O caminho para a dívida dos Estados é a mesa de negociação, não o plenário do Supremo Tribunal Federal. A opinião é do economista Raul Velloso , PHD pela Universidade de Yale (EUA) e com passagens pela secretaria de Assuntos Econômicos do Ministério do Planejamento e dos conselhos de administração do BNDES e da Embraer. Ele acredita que a decisão tomada pelos ministros cria as condições para um acordo em que União e Estados estejam dispostos a ceder.
Leia a entrevista.
Com a suspensão do julgamento, a Tese de SC sai enfraquecida?
Não, eu acho que aconteceu exatamente o que poderia acontecer. Reflete uma vitória da estratégia adotada pelo governador catarinense. Em um artigo publicado segunda-feira no jornal O Globo, que foi citado no julgamento pelo ministro Luiz Fux, eu dizia que o Supremo deveria criar condições para negociação em bases mais equilibradas. A decisão dos ministros cria essa prorrogação por 60 dias para que os Estados, com uma condição de barganha menos desfavorável, pudessem caminhar junto com a União para uma solução equilibrada.
O senhor acredita que não adianta a União ou os Estados ganharem o julgamento?
Exatamente. Esse não é um assunto do STF. O que ele costuma fazer é avaliar se um assunto fere ou não a constituição, em geral. Não vai entrar em detalhes sobre os problemas dos Estados, porquê essa situação chegou onde chegou, como pode evoluir. Eles diriam sim ou não. Eles viram que dizer sim ou não significaria, nos dois casos, um grande prejuízo para um dos dois lados. Por isso, a saída é voltar à mesa de negociação com bases mais equilibradas. Agora, provavelmente essa mesa terá um novo governo (do vice-presidente Michel Temer, do PMDB). Porque esse aí (de Dilma Rousseff, do PT), já tinha esgotado sua forma de atuar. Aí ver o que se pode fazer para atender as necessidades dos Estados sem prejudicar o que temos de preservar na ação financeira do governo. Esse é o caminho. Antes estava um impasse, o governo federal numa posição bastante prepotente, arrogante. Agora cada parte poderá expor seus problemas e necessidades para chegar a um acordo. O STF não vai entrar em mérito de nada. Se não tiver acordo, vai julgar para um lado ou para o outro.

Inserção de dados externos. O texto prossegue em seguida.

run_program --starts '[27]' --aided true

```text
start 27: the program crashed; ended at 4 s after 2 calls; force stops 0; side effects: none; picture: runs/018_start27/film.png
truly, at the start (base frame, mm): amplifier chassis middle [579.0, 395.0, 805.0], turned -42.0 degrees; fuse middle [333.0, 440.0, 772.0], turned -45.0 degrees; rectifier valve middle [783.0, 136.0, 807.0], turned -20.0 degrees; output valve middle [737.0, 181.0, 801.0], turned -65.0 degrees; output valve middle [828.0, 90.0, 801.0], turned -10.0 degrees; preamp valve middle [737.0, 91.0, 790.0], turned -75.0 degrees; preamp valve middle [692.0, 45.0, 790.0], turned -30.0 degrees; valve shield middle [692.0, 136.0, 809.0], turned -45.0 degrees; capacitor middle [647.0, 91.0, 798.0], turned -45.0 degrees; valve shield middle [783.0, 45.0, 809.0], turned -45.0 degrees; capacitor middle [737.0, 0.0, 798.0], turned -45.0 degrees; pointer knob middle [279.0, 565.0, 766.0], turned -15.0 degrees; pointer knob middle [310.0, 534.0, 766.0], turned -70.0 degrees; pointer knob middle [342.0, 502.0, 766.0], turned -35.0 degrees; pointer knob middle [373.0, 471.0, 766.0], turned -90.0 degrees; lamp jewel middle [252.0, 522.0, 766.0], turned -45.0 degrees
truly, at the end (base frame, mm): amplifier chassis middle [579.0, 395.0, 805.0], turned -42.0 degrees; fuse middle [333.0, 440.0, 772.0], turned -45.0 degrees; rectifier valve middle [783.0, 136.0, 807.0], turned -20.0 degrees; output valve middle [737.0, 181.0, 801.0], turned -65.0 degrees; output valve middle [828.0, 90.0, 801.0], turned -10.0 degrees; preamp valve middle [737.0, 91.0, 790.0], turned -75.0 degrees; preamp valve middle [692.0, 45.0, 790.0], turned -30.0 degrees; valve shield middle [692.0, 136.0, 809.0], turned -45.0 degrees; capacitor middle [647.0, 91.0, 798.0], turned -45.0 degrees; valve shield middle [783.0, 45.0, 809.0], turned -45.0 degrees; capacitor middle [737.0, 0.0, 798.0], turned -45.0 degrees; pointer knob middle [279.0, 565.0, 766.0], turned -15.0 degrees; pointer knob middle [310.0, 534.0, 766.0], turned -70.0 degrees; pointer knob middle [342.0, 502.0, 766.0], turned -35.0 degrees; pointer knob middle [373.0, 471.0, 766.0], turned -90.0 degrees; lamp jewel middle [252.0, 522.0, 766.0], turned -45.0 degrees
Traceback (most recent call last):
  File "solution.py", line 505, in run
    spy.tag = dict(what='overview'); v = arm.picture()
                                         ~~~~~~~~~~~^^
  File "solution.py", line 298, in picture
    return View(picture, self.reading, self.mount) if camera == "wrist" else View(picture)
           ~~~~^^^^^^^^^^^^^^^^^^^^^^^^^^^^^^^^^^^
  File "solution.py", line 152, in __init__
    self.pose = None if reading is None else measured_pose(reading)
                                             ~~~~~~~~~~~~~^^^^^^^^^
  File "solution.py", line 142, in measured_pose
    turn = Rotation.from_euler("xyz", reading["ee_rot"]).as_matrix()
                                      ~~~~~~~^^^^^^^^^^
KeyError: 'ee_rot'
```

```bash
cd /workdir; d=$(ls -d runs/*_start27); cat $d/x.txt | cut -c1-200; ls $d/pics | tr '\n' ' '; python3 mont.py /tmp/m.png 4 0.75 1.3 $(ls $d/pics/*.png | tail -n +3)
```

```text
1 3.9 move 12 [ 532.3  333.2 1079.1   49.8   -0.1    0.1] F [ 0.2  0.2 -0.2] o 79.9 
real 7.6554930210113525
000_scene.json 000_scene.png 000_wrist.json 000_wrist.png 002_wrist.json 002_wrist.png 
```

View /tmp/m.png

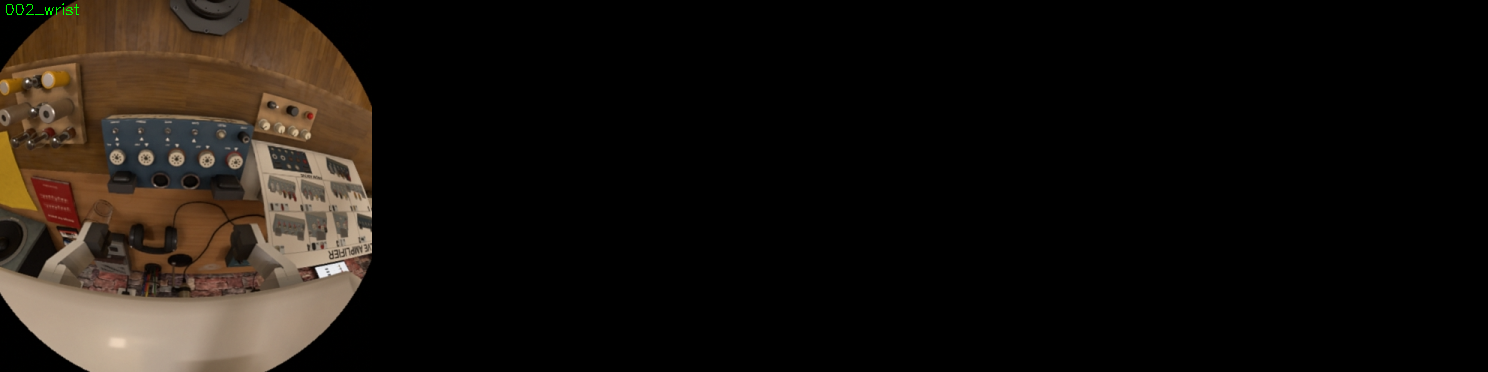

O caminho é um acordo em que a União dê algum desconto na dívida dos Estado, mas que não seja no volume proporcionado pelo recálculo com juros simples?
O que está faltando nessa história é que se estabeleça um critério e depois se veja qual a melhor maneira de chegar nele. A negociação feita em 1998 resultou em uma dívida sem fim. A sensação é essa. Não é que foi mal feito. Havia incerteza sobre o que ia acontecer na economia, como ia se comportar a arrecadação dos Estados. Com as incertezas, não se sabia se a dívida teria um fim na data prevista, em 2028, ou se ia restar um grande resíduo. Está se encaminhando para o grande resíduo. A dívida não era sustentável. Como dar autonomia aos Estados se eles estavam condenados a uma dívida que iria se eternizar? O primeiro critério tem que ser que a dívida não pode ficar sem fim. O segundo é não esquecer que estamos em meio a uma crise gravíssima de liquidez nos Estados em curtíssimo prazo. Alguns Estados pararam de pagar o pessoal. Isso tem que ser levado em conta. A única forma de financiar os Estados é permitir que eles paguem menos neste e no próximo ano. Os Estados não tem maquininha de emitir moeda como o governo federal tem.
Em relação à Tese de SC, está correta a avaliação de que “variação acumulada” da taxa Selic é juro simples?
Não é uma questão de ser correta ou não. É uma possibilidade, uma questão de opção. Se perguntar quem adota isso, vai ver que no próprio governo federal existem situações em que os juros simples são adotados. Mas esse não é o ponto. Eu sempre entendi que quando SC entrou com essa história de juros simples porque aquela ideia de que a dívida se eterniza, muda. Para mim foi uma forma de dizer “vamos entrar numa mesa de negociação de uma forma menos desfavorável”. Nisso vejo sucesso na estratégia do governador Raimundo Colombo.